We built many forts and tents together. She was my play mate and my friend. We explored the world around us. We tried to dig our way to China once in the back gravel parking space my mother parked in. We had to stop because her tire kept sinking into the pothole we had created. Whoops! It took my father two whole weeks to teach me how to bike ride and I could not and would not accept that a bike with nothing holding up the right or left side could stand up and not fall. He kept trying to explain that in motion it would stand but logically and visually I couldn’t accept the concept. I was only allowed to ride to the end of the alley and no further. We were very protected and for the most part were only at school, home or church for most of our child and teenage hood. Some people may say that kind of sheltering is harmful, but on the other side of that, I have seen children and teenagers permanently damaged by parents who insisted on being cool mom and cool dad and trying to be their best friends or live a vicarious youth through them.
In truth I wasn’t missing anything by not dating then. None of the boys in school are serious then about any girl. I wasn’t missing anything by not wearing makeup that I didn’t need or have the money for. I had no one I needed to impress and even though I would sneak peeks at the magazines in the grocery store, the ones I wasn’t allowed to read, I found that I could never relate to the stories inside them. There would be stories about kids skipping school, cutting themselves, smoking or drinking for the first time, going farther in bed with a boy, being grounded, running away from home or shoplifting. None of these experiences I could relate to at all with which I do not regret but it did make me feel abnormal. I sat around hearing numerous conversations from peers that I knew I could not participate in because I had no idea what they were talking about.

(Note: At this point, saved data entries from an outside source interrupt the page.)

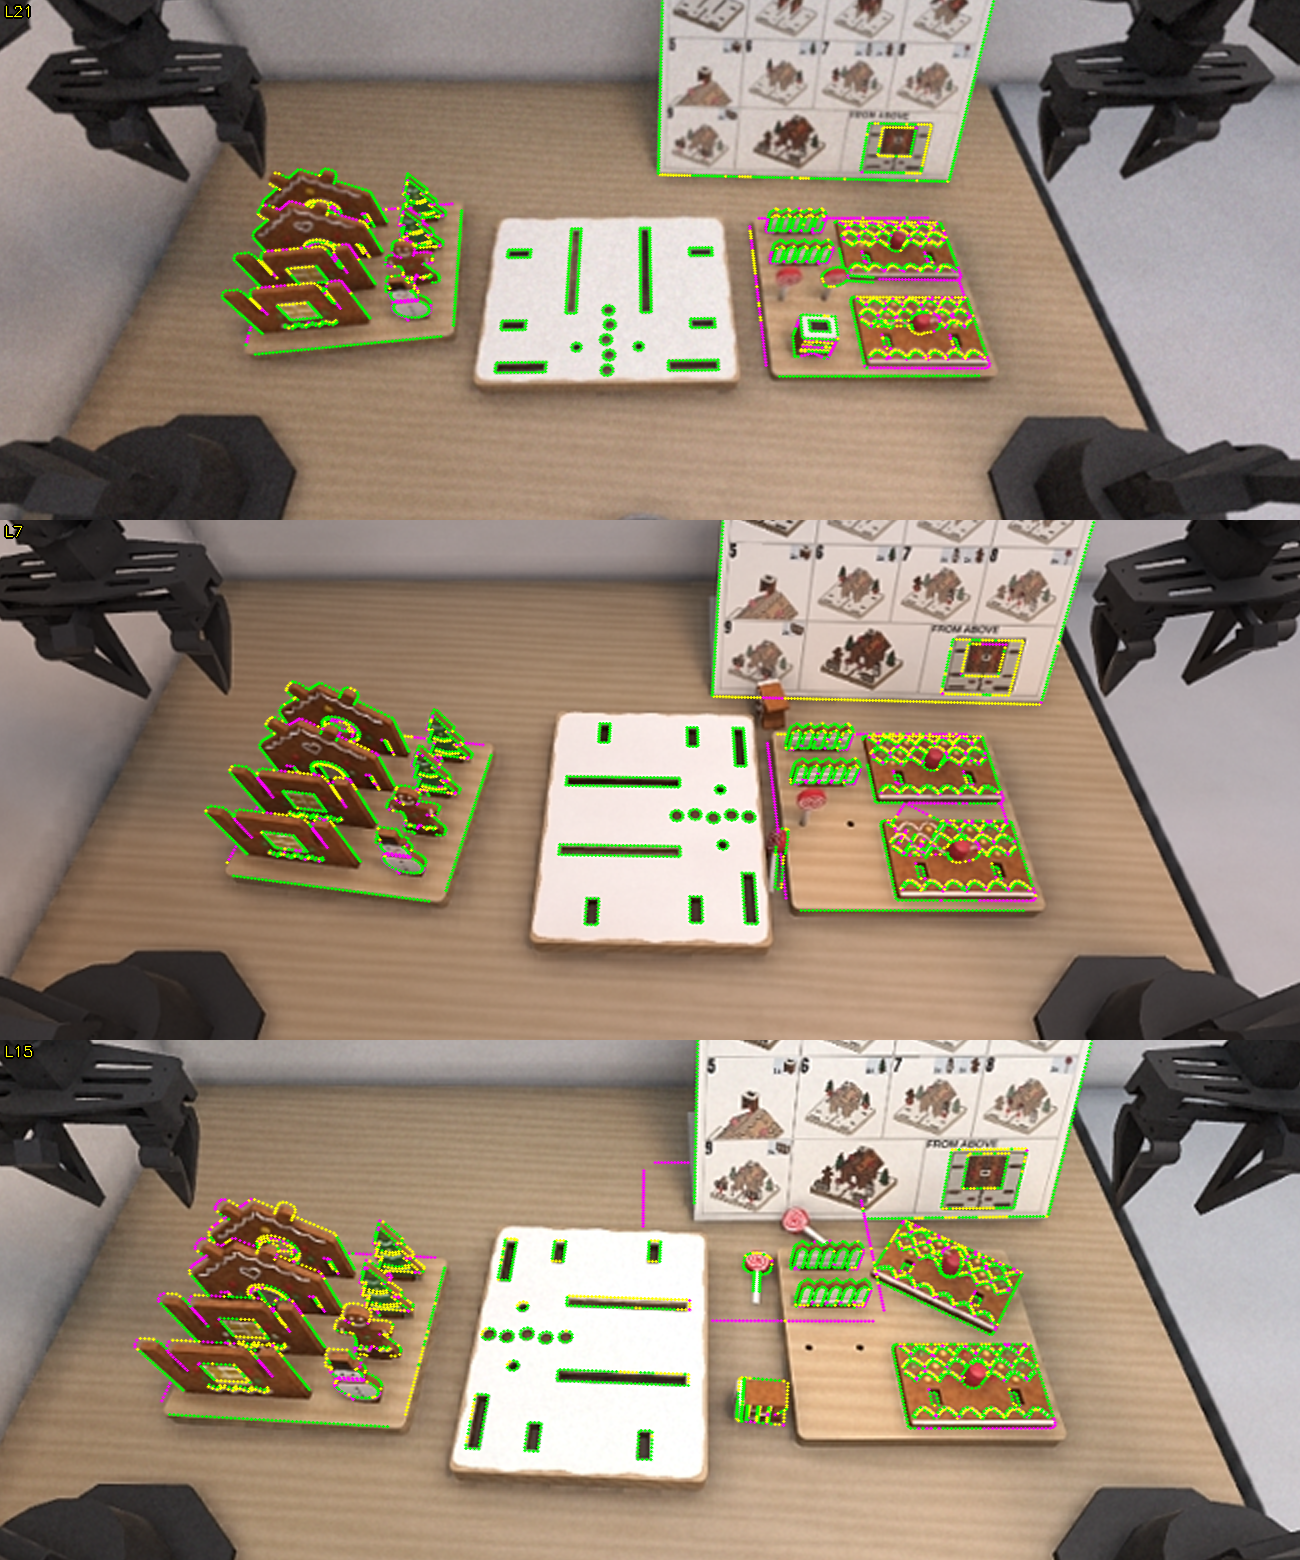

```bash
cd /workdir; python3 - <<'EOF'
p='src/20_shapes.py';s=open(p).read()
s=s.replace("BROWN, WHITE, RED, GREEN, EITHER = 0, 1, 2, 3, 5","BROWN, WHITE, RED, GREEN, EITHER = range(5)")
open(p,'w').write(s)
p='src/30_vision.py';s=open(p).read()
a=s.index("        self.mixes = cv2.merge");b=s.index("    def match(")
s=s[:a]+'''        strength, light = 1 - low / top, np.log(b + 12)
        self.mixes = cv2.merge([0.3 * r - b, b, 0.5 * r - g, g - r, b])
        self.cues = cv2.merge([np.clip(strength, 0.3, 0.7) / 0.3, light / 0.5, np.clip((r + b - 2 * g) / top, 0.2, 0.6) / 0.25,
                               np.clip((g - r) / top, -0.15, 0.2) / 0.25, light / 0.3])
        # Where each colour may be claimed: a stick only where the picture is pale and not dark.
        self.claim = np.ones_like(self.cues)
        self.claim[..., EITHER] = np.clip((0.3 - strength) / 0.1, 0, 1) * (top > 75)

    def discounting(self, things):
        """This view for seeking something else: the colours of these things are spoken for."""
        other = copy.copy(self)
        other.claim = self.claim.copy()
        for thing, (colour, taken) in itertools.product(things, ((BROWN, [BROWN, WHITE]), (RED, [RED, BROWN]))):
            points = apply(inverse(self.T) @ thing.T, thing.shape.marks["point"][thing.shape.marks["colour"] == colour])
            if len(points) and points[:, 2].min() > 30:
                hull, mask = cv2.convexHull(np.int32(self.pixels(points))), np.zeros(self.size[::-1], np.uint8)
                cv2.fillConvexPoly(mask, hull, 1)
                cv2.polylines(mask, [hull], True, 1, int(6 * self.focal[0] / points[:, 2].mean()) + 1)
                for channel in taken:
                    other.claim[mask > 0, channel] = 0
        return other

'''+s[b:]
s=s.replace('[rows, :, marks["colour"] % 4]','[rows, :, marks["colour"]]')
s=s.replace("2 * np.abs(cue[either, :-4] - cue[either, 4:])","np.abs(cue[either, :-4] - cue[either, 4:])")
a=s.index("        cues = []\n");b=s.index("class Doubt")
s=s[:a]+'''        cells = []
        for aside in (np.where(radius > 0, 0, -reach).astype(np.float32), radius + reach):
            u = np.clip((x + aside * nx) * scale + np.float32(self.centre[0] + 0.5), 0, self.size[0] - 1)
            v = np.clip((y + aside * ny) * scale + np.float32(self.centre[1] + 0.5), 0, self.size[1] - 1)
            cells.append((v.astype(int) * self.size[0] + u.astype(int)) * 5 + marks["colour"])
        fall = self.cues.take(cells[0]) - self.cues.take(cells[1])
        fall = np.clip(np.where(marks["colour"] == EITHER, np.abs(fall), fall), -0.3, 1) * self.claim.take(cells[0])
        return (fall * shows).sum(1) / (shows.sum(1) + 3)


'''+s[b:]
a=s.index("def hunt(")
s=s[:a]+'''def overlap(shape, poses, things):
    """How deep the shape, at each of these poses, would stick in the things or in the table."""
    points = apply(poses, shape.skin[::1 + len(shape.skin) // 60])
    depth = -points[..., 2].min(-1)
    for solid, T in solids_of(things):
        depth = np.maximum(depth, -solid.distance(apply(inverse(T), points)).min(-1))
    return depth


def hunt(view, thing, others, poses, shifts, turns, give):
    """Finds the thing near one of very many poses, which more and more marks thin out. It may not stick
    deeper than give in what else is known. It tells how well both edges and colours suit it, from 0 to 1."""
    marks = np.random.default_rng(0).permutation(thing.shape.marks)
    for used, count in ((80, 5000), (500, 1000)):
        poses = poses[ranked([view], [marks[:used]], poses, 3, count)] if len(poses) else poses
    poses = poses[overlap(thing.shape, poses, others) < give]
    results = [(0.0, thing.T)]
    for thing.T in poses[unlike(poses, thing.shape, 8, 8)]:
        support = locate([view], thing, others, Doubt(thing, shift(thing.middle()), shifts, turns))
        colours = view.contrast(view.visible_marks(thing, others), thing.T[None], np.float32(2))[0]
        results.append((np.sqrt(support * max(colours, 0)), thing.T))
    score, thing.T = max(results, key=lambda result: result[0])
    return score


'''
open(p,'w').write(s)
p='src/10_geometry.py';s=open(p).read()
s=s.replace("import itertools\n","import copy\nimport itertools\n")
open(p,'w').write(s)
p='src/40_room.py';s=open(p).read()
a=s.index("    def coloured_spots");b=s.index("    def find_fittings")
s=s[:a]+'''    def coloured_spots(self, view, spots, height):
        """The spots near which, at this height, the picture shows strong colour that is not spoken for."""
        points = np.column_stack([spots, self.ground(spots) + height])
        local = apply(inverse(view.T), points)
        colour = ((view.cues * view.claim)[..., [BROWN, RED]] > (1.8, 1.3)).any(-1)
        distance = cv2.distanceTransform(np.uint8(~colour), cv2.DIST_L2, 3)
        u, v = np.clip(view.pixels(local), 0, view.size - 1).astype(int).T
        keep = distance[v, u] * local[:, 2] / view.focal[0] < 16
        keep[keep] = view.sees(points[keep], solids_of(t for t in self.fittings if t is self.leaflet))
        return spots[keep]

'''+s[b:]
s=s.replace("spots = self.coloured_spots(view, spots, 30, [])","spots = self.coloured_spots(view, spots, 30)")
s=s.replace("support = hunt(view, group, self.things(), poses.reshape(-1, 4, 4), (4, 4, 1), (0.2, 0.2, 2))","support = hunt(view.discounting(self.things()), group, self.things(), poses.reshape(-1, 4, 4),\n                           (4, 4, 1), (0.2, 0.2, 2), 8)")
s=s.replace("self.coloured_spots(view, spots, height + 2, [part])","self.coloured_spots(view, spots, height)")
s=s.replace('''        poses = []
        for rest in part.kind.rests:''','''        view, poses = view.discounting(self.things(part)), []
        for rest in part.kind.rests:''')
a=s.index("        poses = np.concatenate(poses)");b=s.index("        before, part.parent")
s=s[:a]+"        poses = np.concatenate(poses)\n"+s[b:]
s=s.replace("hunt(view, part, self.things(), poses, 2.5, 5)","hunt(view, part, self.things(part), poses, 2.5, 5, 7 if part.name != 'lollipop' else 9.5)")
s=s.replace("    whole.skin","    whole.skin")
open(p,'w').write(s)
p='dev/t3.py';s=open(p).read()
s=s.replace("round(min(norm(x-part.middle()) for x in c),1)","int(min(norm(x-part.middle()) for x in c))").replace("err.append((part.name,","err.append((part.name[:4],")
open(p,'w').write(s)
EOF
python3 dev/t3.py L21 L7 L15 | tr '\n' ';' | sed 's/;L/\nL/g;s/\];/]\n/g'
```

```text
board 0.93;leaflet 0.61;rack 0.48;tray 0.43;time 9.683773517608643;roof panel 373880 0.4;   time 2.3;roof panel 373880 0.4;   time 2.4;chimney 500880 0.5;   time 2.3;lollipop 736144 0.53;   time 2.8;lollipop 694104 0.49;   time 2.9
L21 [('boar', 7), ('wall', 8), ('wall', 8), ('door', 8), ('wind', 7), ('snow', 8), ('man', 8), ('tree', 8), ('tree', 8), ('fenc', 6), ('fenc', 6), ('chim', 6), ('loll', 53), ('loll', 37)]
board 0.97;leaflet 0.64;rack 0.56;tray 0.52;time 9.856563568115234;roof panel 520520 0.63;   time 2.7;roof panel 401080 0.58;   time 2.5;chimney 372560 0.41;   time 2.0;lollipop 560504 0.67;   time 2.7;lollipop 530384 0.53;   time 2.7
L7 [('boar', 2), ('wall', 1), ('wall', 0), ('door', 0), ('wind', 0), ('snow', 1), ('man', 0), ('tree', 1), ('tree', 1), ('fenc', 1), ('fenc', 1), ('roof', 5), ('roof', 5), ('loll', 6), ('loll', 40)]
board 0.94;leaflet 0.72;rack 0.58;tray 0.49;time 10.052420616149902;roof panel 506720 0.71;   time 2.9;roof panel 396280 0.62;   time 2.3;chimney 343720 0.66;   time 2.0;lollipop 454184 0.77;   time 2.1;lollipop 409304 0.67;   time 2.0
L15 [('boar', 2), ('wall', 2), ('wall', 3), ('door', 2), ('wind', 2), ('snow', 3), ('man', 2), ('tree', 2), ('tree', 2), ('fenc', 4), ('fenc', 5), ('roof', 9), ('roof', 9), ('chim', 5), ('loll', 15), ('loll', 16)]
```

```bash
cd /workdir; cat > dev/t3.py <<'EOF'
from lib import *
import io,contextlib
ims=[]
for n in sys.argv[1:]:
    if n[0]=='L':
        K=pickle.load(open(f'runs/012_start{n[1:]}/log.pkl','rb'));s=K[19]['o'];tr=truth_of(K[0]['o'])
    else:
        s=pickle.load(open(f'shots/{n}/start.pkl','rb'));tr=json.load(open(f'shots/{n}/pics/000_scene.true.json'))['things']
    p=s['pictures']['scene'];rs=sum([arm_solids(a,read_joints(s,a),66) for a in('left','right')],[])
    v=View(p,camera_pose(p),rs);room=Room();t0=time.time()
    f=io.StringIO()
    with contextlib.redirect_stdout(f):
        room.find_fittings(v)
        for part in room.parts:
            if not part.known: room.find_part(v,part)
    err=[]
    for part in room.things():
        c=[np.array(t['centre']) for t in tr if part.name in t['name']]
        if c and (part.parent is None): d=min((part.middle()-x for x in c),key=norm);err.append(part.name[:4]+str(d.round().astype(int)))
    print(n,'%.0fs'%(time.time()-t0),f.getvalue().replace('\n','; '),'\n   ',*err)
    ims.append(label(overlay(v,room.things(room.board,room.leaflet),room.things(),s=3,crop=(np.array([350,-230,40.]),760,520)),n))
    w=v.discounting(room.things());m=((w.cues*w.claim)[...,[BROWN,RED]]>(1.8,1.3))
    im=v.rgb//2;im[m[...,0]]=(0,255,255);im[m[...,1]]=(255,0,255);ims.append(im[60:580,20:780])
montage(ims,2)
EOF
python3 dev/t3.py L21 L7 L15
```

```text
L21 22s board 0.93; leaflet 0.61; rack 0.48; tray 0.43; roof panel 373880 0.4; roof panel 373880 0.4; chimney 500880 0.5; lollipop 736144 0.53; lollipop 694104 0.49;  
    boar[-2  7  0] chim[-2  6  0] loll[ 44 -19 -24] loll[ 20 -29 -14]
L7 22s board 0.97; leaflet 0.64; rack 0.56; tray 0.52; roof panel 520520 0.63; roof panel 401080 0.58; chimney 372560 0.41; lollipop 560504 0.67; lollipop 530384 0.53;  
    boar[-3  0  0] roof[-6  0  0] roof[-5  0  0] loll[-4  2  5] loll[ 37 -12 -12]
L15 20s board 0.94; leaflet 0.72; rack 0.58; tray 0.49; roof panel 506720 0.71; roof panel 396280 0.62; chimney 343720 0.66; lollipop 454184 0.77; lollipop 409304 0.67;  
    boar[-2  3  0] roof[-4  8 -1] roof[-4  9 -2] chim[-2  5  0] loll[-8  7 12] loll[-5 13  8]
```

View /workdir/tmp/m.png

Since I wasn’t allowed to read any magazines except Highlights or Christian Family friendly magazines, I was left out of the loop when it came to pop culture and celebrities. My first cd was NSYNC Pop and I received my first cd player on my eleventh birthday when I had my first sleepover. We watched a Sailor Moon film and I thoroughly enjoyed myself. I never did have a sweet sixteen because honestly I saw no importance in turning sixteen. The only thing that changed at that age was that I was now old enough to wear high heels. Prior to that my feet were always firmly on the ground, unless I wore the black church buckle shoes and that was all the heel I got. To this day I still love Sailor Moon and I watch anime and am even part of the cosplay community. I plan to continue all these hobbies until I am in the grave.
Church is my second home, I make sure to tell everyone that because it’s true. At one time, I was attending church three times a week. I have participated in so many ministries, community service and volunteer opportunities I have lost count of all I have done. It feels good to help others, but if I’m being honest, burn out does set in, church people can pressure lay people into doing too much, especially if they do it well and I don’t always feel up to sacrificing my time for the service of others. Even now I struggle with spiritual maturity as most people do and I find it to be an almost impossible task because we are called to go beyond our flesh as human beings. How on Earth can I be more than what I am, more than what I was created to be?